USCIS is providing additional guidance on our interpretation of changes to the EB-5 program in the Immigration and Nationality Act (INA) made by the EB-5 Reform and Integrity Act of 2022 (RIA), specifically the required investment timeframe and how we treat investors who are associated with a terminated regional center.

This guidance clarifies the required investment timeframe for EB-5 investors who file Form I-526, Immigrant Petition by Standalone Investor, or Form I-526E, Immigrant Petition by Regional Center Investor, on or after March 15, 2022, as outlined in the RIA.

For investors seeking to remove conditions on their permanent resident status under INA 216A based on an EB-5 immigrant visa petition filed on or after enactment of the RIA (post-RIA investors), the RIA removed the requirement that the investor must sustain their investment throughout their conditional residence. The RIA also modified INA 203(b)(5)(A)(i) (the general requirement for classification to invest or be actively in the process of investing the requisite amount of capital in a new commercial enterprise) by adding new language that the investment required by INA 203(b)(5)(A)(i) must be expected to remain invested for at least two years.

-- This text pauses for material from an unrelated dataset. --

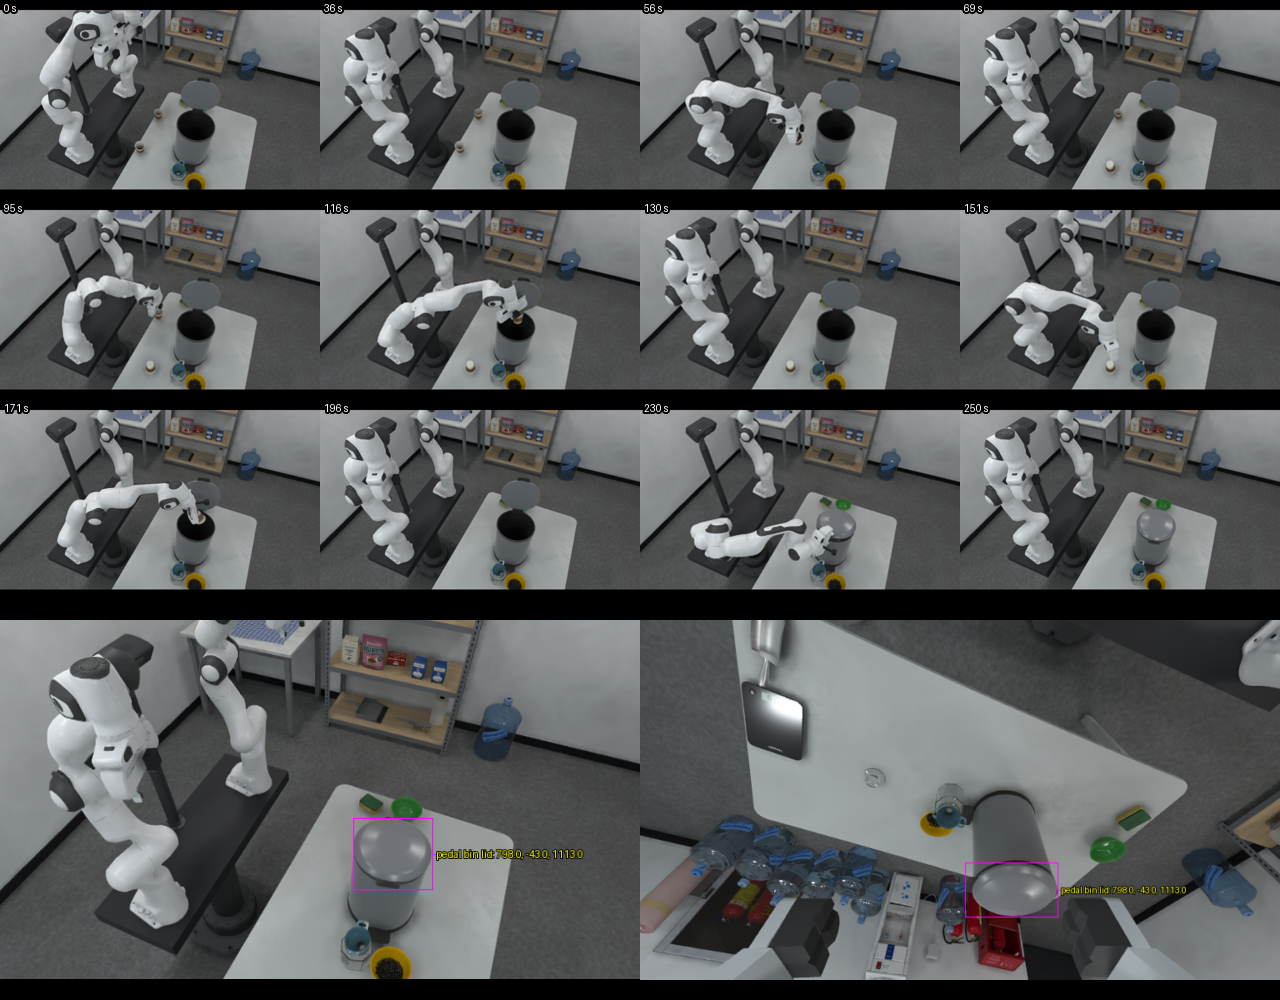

Because of these changes made by the RIA, investors filing petitions for classification after enactment of the RIA no longer need to sustain their investment throughout their conditional residence, which may be many years in the future and dependent on factors outside the investor’s control such as visa availability.

Before enactment of the RIA, the termination of a regional center would have been considered a material change to eligibility for investors who had not yet obtained conditional permanent resident status and, consequently, would likely have resulted in denial or revocation of associated investor petitions. The RIA added a new provision at INA 203(b)(5)(M) that permits good faith investors associated with terminated regional centers to retain eligibility in certain circumstances.